このセクションでは、Databricksで構成した評価ジョブを起動し、ジョブ実行の状態をポーリングし、ノートブックのアウトプットから結果を取得します。
- name: Trigger Databricks Evaluation Job
id: trigger-job
env:
DATABRICKS_HOST: ${{ secrets.DATABRICKS_HOST }}
DATABRICKS_TOKEN: ${{ secrets.DATABRICKS_TOKEN }}
DATABRICKS_JOB_ID: ${{ secrets.DATABRICKS_EVAL_JOB_ID }}
GITHUB_PR_NUMBER: ${{ github.event.pull_request.number }}
GITHUB_HEAD_REF: ${{ github.head_ref }}
run: |
python .github/scripts/trigger_databricks_job.py
- name: Wait for Job Completion and Get Results
id: get-results
env:
DATABRICKS_HOST: ${{ secrets.DATABRICKS_HOST }}
DATABRICKS_TOKEN: ${{ secrets.DATABRICKS_TOKEN }}
RUN_ID: ${{ steps.trigger-job.outputs.run_id }}
run: |
python .github/scripts/get_job_results.py
Databricks UIでは、このステップの成功はワークスペースのワークフローUIで以下のように見えます:
このセクションでは、結果を整形し、プルリクエストに適したマークダウンのコメントとして投稿します。
- name: Format Evaluation Results
id: format-results
run: |
python .github/scripts/format_results.py
- name: Summarize Results
if: always()
run: |
if [ -f formatted_results.md ]; then
cat formatted_results.md >> "$GITHUB_STEP_SUMMARY"
結果の解釈と整形の成功はプルリクエストのGitHub UIで以下のように見えるでしょう:
我々はワークフローを管理する条件ロジックの重要な部品に気づきます: 「マニュアルレビュー」ステップです。このステップは、すべての自動評価に通過したらスキップするように設計されているので、(人間の承認を求めるなど)従来の手続型のCI/CDゲートを通じてPRを続行することができます。しかし、評価にすべて通過しなかった場合、このワークフローは異なる結果を生成します。この失敗状態では、「manual-review」環境が起動され、専任のレビュアーの介入が行われるまではマージに対する強固なバリアーを構成します。
manual-review:
needs: run-databricks-evaluation
runs-on: self-hosted
if: ${{ needs.run-databricks-evaluation.outputs.all-passed != 'true' }}
environment: production-approval
steps:
- name: Request Manual Review
run: |
echo "⚠️ Evaluation did not pass all checks automatically."
echo "Manual review required. Please check the evaluation results in the PR comments."
こちらがチェックに失敗した際にどのように見えるかです。
GitHub Actionsパイプラインのログを最初に見ることになります:
そして、結果を確認するためにPRコメントにアクセスするとこちらを見ることになります:
このように、ここでは評価の一つが失敗した際には、チェックは通貨とは設定されず、人間のレビュアーはプルリクエストをマージせず、プロセスの継続を停止させます。
まとめ
このインテグレーションは、生成AIワークフローの本格運用に向けた重要な第一歩です。あなたのCI/CDプロセスによる直接のエージェントの品質と信頼度を支持する重要な評価結果をリンクすることで、これらの洗練されたシステムに対する安定し、監査可能なリリースサイクルを確立することができます。

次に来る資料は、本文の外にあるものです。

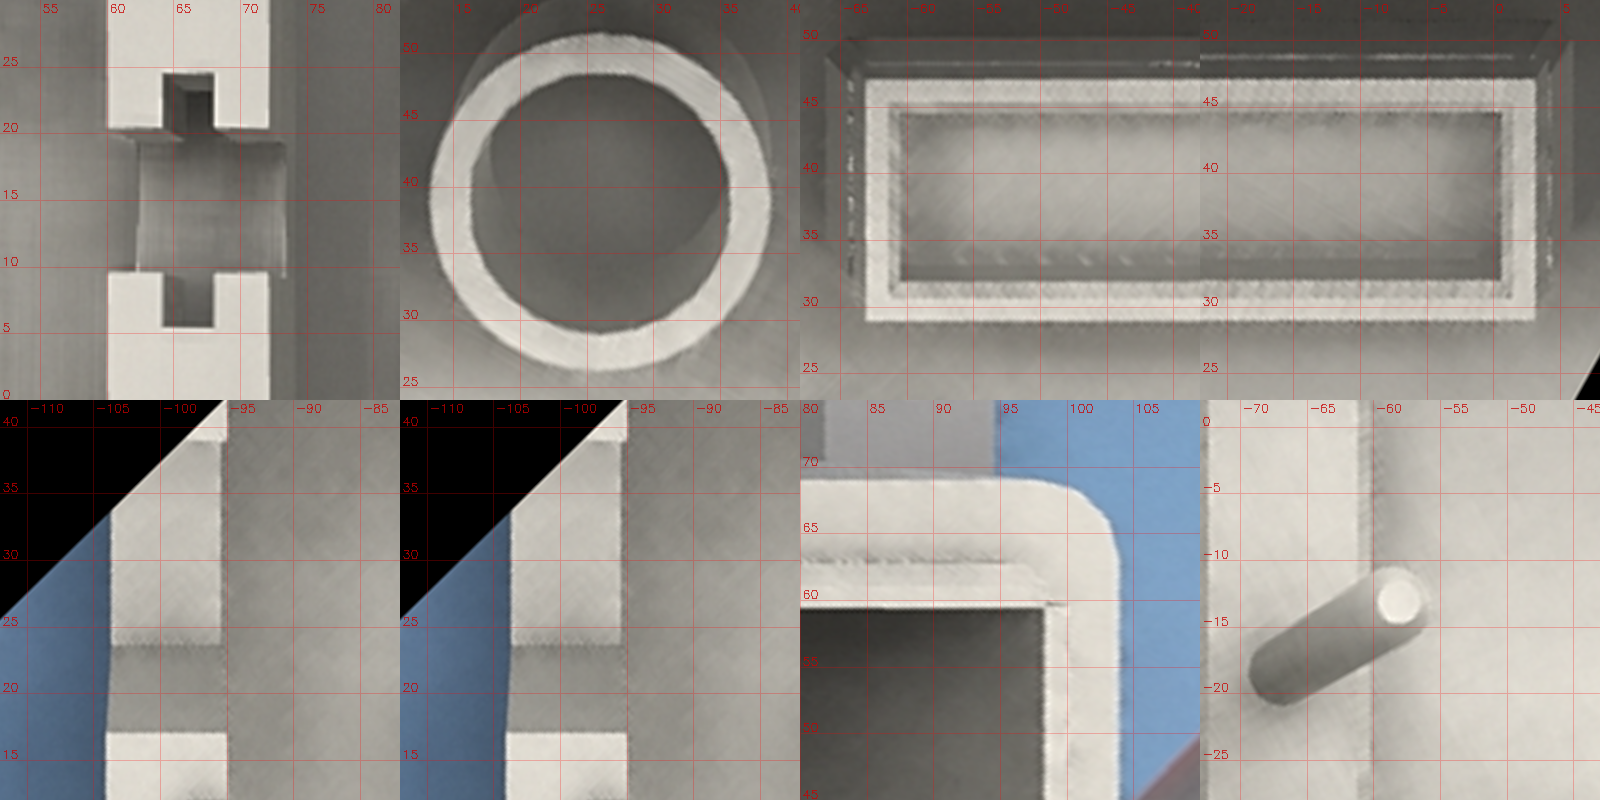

この基盤をさらに拡張することができます: 新たに検証されたエージェントバージョンのデプロイメントを完全に自動化するためにMLflowやDatabricks APIとのWebHook連携やTerraformプロバイダーを活用したり、評価結果をSlackやTeamsに通知することができます。最終的には、このアプローチはエージェントの開発をアドホックな実験から厳密でスケーラブルなエンジニアリング原則に移行することになります。